Menggantikan Fatmawati dari hati Sukarno tak serta merta menjadikan Hartini sebagai Ibu Negara. Predikat itu tetap melekat pada Fatmawati sekalipun dirinya memilih minggat dari Istana. Ketetapan demikian memang telah menjadi janji Sukarno terhadap anak-anaknya. Bahwa tak akan ada permaisuri di Istana Negara selain ibu kandung mereka.
Baca juga: Pramugari ini berani menolak cinta Sukarno
Agar terlihat adil, Fatmawati tetap bermukim di Jakarta sementara Hartini menempati salah satu paviliun di Istana Bogor. Saban Jumat siang hingga Senin pagi menjadi kunjungan rutin Sukarno menemui Hartini. Dan bila bermuhibah ke luar negeri, Sukarno akan pergi sendirian tanpa istri yang mendampingi. Tapi solusi itu serasa belum cukup di mata sebagian kalangan. Kisah kasih Sukarno dan Hartini kerap menuai gunjingan.
Bersua Sang Srihana
Hartini lahir di Ponorogo, Jawa Timur, 20 September 1924. Dia besar di Bandung lantaran ayahnya pegawai kehutanan yang kerja berpindah tempat. Sebelum bertemu Sukarno, Hartini bersuamikan Soewondo, seorang pegawai perusahaan minyak dan menetap di Salatiga, Jawa Tengah. Pernikahan pertama Hartini menghasilkan lima orang buah hati.

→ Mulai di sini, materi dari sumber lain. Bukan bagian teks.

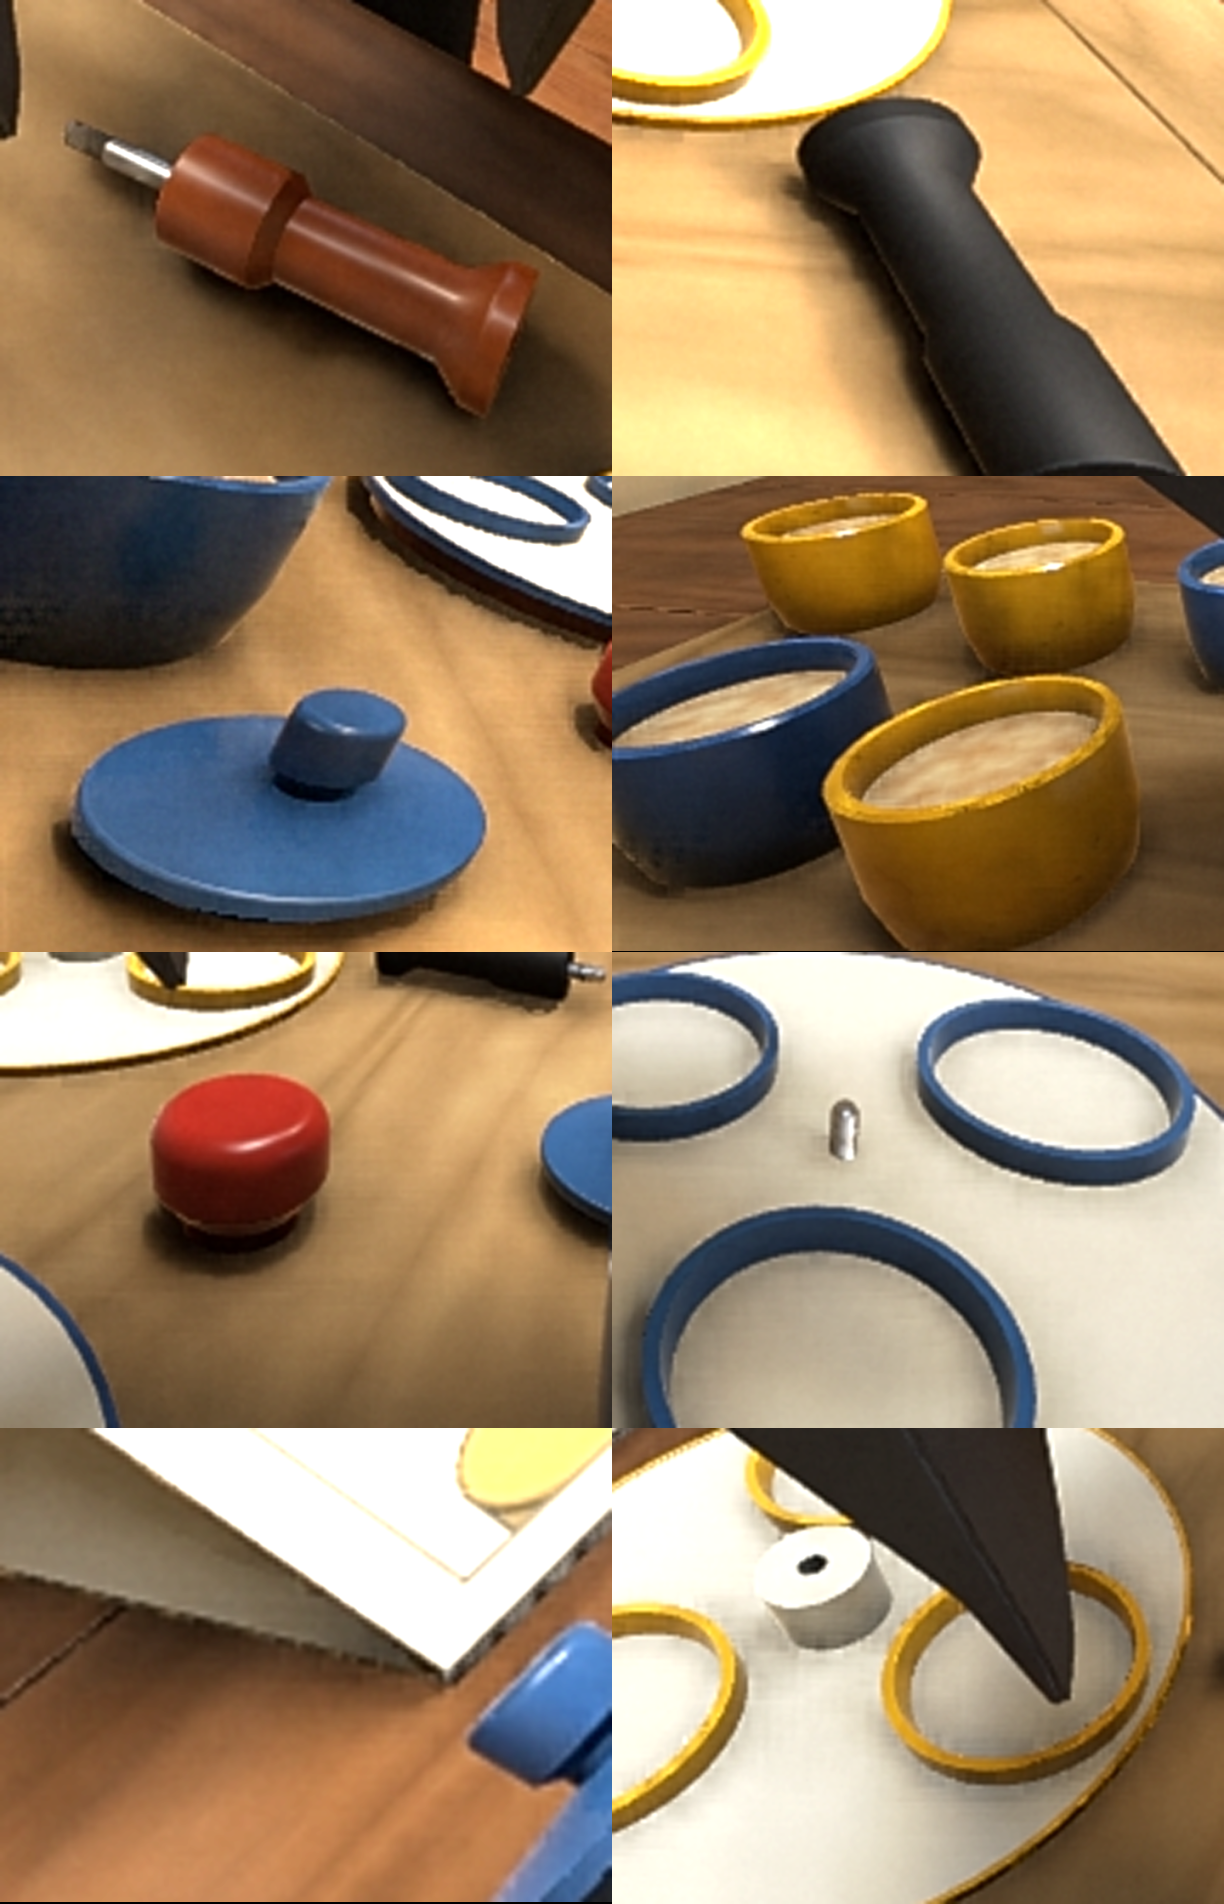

Kisah asmara dengan Sukarno terjadi pada 1952 di Prambanan, Yogyakarta saat peresmian teater terbuka Ramayana. Hartini berumur 28 sedangkan Bung Karno 51 tahun. Lewat perantara, Sukarno mengirimkan sepucuk surat cinta dengan nama samaran: Srihana. “Ketika aku melihatmu untuk pertama kali, hatiku bergetar,” demikian kata Srihana alias Sukarno yang terpesona kecantikan Hartini.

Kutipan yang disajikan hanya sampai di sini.